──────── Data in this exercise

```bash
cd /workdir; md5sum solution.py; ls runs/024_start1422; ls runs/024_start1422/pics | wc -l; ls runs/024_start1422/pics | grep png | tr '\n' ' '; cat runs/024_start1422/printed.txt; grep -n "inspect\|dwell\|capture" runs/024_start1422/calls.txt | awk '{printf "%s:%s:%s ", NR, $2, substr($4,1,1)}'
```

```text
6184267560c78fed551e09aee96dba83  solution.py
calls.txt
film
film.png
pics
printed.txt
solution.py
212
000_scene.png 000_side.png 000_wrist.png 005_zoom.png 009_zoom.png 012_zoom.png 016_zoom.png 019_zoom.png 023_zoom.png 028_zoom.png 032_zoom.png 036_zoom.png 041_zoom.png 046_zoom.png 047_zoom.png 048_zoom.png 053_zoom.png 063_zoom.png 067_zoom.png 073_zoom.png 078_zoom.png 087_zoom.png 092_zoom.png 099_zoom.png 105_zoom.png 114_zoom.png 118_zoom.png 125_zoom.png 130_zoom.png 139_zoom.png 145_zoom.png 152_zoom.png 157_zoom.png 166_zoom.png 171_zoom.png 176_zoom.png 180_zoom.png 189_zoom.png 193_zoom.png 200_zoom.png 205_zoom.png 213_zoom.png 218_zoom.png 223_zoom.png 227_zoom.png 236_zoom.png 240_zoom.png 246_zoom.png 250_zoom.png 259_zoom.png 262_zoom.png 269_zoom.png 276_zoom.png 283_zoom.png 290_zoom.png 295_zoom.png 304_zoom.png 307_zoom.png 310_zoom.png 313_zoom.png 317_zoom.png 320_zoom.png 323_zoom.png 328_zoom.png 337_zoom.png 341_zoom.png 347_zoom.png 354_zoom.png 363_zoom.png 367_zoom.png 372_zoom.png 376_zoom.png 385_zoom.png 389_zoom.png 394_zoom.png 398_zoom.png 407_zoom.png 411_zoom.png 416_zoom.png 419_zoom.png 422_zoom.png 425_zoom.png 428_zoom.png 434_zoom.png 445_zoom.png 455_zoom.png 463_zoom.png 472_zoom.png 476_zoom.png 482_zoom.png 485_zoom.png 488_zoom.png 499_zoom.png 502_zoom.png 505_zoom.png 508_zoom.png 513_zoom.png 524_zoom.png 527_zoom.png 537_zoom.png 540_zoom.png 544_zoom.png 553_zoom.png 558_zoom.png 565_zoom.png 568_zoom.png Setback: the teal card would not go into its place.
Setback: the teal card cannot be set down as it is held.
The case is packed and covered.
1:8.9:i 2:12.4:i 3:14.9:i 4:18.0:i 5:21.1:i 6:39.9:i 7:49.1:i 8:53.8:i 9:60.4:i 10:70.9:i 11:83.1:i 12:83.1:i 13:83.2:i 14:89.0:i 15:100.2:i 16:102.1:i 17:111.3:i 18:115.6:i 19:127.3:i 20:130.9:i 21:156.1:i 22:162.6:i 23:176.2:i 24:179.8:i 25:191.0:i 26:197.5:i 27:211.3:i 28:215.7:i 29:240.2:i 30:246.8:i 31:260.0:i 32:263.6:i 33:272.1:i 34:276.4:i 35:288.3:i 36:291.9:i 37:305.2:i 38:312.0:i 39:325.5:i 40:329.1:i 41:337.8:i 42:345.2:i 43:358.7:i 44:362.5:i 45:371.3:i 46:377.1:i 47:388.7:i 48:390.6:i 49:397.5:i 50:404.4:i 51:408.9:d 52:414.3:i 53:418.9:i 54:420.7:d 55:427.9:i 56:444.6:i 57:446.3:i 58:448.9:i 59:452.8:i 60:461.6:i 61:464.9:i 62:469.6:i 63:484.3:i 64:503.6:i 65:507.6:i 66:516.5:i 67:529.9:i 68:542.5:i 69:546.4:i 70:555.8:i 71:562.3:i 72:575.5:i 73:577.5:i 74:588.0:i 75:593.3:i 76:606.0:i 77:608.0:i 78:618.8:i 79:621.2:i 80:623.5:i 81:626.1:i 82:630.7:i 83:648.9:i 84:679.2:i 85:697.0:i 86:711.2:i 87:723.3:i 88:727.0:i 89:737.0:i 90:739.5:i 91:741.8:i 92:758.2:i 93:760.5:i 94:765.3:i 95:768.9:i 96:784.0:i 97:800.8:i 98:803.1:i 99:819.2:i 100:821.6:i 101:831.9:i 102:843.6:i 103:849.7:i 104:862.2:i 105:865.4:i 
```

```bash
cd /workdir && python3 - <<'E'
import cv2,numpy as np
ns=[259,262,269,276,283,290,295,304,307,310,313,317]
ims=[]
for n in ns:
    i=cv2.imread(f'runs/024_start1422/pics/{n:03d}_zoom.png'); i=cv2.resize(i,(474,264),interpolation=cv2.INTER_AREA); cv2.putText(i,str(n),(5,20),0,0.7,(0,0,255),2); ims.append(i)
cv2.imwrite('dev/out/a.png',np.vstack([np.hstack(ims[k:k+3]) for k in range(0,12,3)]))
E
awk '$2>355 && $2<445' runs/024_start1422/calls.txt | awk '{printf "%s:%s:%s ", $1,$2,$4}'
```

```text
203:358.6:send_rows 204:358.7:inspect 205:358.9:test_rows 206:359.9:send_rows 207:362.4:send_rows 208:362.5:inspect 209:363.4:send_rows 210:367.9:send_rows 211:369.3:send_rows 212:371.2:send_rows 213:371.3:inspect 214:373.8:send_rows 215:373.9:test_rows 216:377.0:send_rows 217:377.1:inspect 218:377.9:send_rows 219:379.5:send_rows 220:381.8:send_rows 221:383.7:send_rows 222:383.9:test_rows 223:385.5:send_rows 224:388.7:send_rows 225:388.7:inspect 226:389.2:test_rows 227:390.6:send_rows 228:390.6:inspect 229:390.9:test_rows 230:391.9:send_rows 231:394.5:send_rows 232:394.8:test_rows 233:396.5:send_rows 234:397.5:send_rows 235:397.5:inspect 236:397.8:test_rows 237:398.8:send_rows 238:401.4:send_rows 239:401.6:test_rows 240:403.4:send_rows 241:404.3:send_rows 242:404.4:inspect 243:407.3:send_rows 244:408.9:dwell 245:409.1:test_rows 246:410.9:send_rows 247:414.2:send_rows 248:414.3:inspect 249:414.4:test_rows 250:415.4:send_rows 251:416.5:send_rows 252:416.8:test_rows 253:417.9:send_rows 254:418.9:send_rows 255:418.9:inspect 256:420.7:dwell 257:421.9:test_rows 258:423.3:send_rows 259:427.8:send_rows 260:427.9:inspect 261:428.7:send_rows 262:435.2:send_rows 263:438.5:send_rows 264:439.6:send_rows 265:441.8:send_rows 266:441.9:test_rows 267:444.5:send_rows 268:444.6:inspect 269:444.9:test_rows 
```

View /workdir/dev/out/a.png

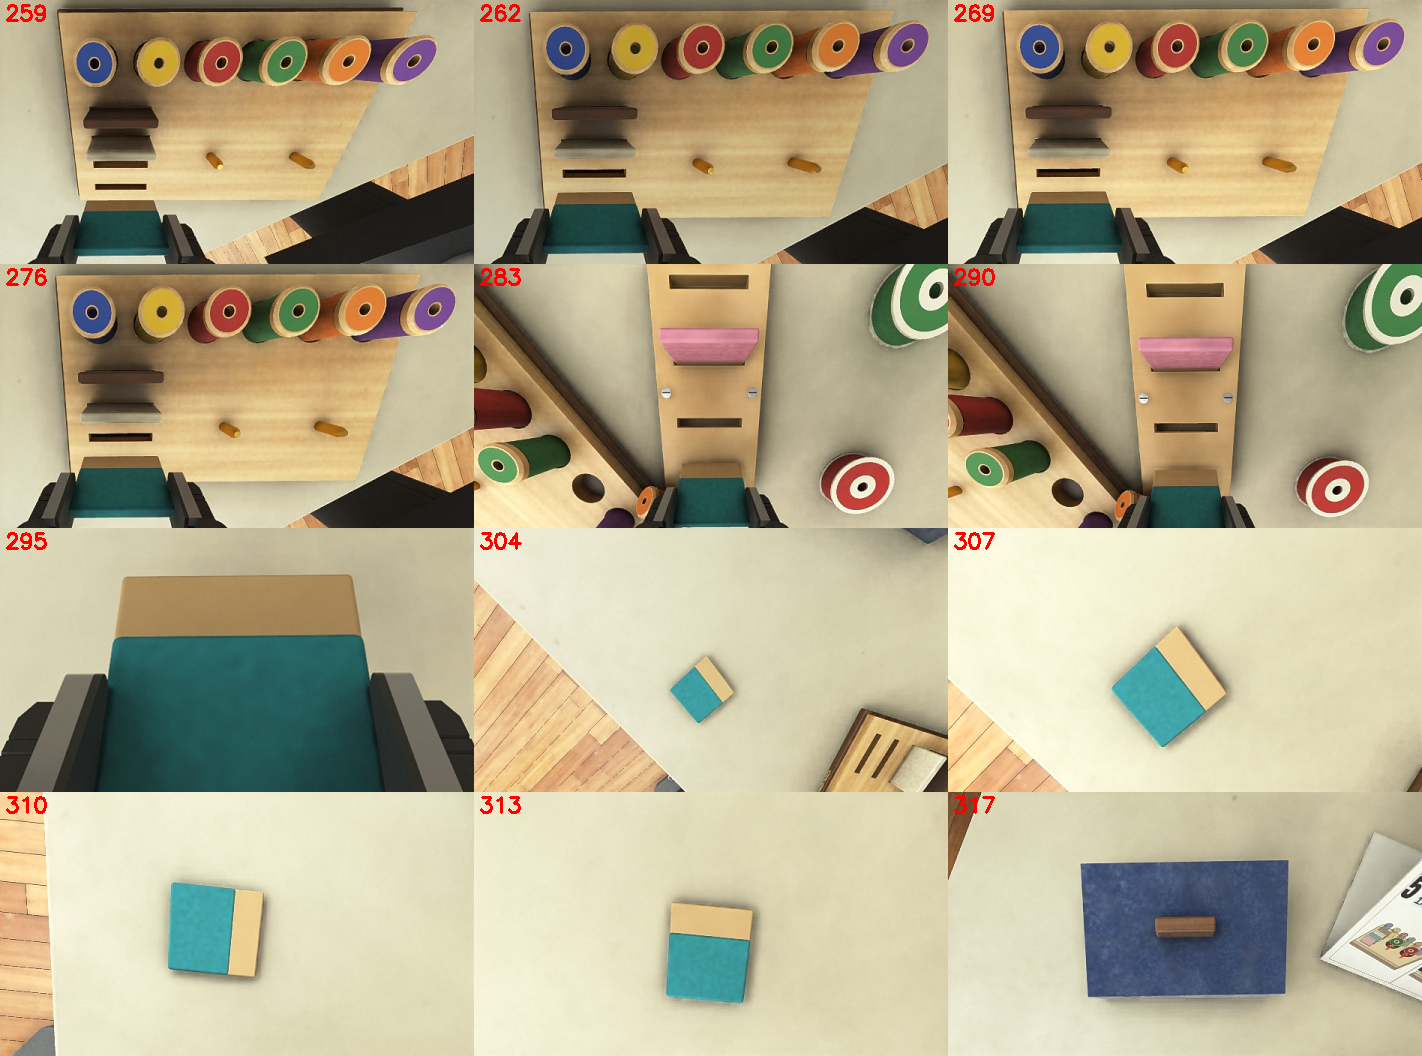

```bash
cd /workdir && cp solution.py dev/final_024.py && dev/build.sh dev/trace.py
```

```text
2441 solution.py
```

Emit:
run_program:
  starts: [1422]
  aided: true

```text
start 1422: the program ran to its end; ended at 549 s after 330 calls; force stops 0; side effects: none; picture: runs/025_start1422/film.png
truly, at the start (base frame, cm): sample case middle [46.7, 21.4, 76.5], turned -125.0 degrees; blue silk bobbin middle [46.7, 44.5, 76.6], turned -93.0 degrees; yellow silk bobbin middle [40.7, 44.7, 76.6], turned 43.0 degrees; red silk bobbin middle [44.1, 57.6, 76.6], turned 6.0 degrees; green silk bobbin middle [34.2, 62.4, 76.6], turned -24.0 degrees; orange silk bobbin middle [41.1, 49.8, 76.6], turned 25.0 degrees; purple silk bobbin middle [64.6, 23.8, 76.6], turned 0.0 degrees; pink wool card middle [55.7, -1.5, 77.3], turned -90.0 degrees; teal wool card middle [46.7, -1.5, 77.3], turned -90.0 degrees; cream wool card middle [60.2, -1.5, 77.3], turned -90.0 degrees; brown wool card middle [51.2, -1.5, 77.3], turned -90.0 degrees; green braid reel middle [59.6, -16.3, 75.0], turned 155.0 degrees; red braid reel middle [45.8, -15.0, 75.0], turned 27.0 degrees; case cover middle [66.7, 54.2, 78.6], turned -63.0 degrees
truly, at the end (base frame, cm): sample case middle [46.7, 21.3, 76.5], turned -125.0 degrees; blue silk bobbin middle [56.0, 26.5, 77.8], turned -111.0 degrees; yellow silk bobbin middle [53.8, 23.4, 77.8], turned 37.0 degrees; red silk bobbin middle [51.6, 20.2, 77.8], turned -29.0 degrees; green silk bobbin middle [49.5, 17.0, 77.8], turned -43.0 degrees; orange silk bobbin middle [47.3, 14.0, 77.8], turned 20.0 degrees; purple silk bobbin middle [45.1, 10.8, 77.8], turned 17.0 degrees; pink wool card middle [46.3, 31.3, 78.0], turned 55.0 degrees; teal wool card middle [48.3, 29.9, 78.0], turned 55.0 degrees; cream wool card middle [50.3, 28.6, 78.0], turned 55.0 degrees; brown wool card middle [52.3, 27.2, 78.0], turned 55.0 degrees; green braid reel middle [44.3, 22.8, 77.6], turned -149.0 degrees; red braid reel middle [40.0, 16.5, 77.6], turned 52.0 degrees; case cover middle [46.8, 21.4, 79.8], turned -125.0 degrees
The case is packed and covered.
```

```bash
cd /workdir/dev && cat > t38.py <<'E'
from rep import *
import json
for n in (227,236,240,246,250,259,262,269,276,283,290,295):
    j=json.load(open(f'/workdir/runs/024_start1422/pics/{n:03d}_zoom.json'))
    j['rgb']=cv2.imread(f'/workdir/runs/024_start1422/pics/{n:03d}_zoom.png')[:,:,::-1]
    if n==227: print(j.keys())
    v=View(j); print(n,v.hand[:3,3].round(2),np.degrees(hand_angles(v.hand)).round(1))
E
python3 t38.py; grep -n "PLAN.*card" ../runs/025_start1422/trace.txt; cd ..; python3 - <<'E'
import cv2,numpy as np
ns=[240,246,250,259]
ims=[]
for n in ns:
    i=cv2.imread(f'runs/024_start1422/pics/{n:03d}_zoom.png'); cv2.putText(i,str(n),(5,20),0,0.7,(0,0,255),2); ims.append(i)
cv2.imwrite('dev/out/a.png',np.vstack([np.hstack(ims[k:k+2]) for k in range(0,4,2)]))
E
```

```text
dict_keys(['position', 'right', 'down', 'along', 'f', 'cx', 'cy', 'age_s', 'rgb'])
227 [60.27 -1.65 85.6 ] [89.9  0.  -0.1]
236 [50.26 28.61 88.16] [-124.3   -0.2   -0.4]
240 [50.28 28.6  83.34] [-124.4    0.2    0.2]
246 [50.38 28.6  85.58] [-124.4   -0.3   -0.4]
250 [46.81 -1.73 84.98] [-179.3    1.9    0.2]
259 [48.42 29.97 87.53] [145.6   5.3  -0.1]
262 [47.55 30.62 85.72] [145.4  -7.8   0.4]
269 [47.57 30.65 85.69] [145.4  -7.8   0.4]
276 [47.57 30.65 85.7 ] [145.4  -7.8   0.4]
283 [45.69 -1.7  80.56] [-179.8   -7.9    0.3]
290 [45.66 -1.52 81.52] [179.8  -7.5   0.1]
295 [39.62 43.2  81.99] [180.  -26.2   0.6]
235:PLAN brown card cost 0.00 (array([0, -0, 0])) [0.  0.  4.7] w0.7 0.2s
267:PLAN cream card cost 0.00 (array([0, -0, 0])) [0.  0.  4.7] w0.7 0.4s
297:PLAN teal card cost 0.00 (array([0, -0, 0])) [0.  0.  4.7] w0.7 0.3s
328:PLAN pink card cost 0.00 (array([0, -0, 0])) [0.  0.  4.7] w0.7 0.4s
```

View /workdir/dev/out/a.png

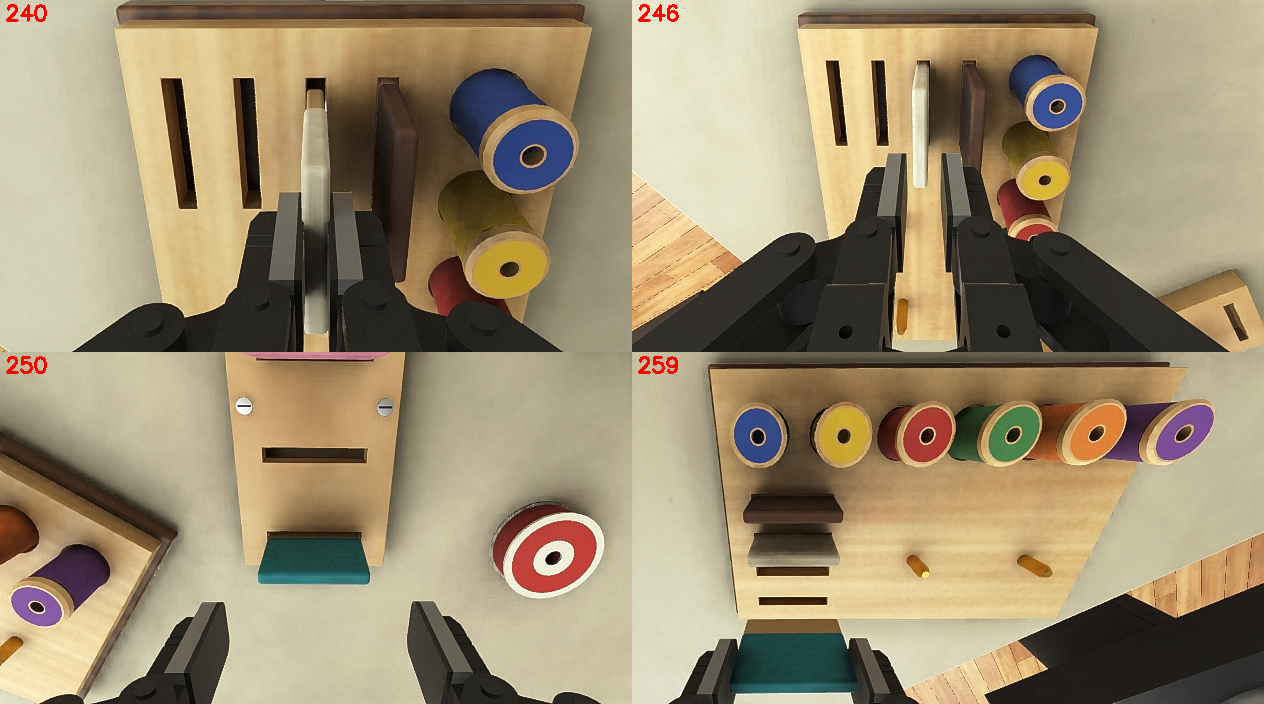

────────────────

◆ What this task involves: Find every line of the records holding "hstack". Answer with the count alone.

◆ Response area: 2